La critique est légère, pas trop acide sur les "tronches de notre monde", c'est presque tendre par moment.

Cela se lit bien, c’est vif, frais, fluide, amusant, (bien aimé entre autres le « l’intégrale de Fournier, (rien à voir avec l’épilation, finalement). En tout cas suffisamment rythmé (bonne idée de ne pas faire un texte trop long) pour une lecture confortable et agréable.

Par moment, l’auteur pêche par gourmandise (ou excès de bavardage, même si le côté "pipelette" colle assez bien à la jeune fille) et aurait pu s’abstenir d’expliquer. Exemple sur le type avec le débardeur baptisé, il n’était pas utile de rajouter après « qui me l’a dit » le reste de la phrase « je ne savais pas son nom, et Débardeur tout court, ça faisait trop simple, limite travailleur manuel, alors dans ma tête, je l'ai appelé Débardum ». Cela amoindrit la portée humoristique.

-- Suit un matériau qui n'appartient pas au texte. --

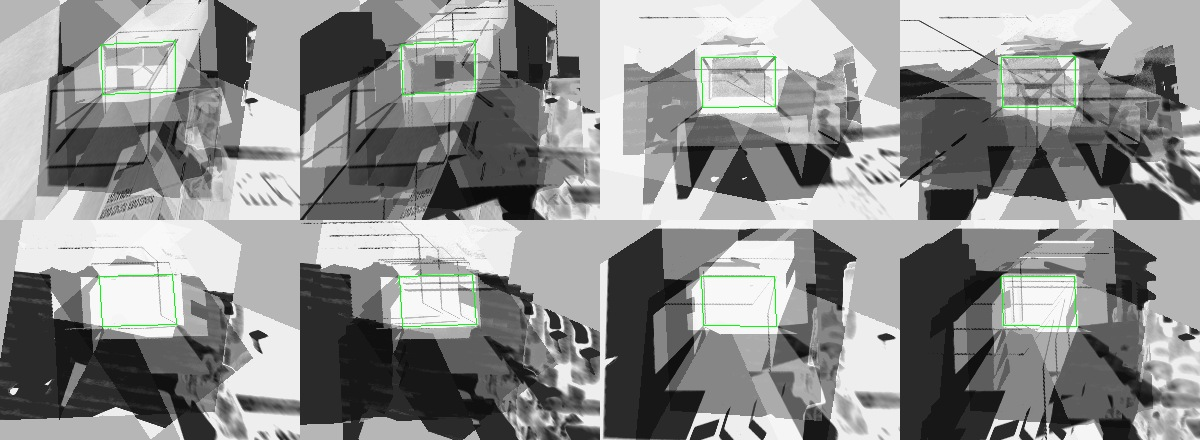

Enfin, cette phrase étrange dans sa formulation « Fringué comme les pages vieux du catalogue de la Redoute » m’a intrigué. « Pourquoi vieux ? »…A qui s’applique cet adjectif ?

Merci, ça fait du bien de lire quelque chose rafraichissant en cette période estivale !

W

PS : pour répondre à Estelle, je ne vois pas trop le côté "méprisant" du dénouement, mais davantage le côté "arroseuse arrosée", et c'est ce qui me plait. Il y a une certaine justice, finalement. A force d'égratigner les "cerveaux", y'avait pas raison que la petite effrontée s'en tire à si bon compte !

   matcauth   
16/10/2011
 a aimé ce texte 
Un peu
C'est sympa car l'auteur connaît le sujet dont elle parle. Après, le style d'écriture, léger sans encombrement (à part quelques exceptions) mériterait perfectionnement.
L'histoire est également un peu trop légère, trop peu de choses à raconter. Mais, bien sûr, chacun ses gouts.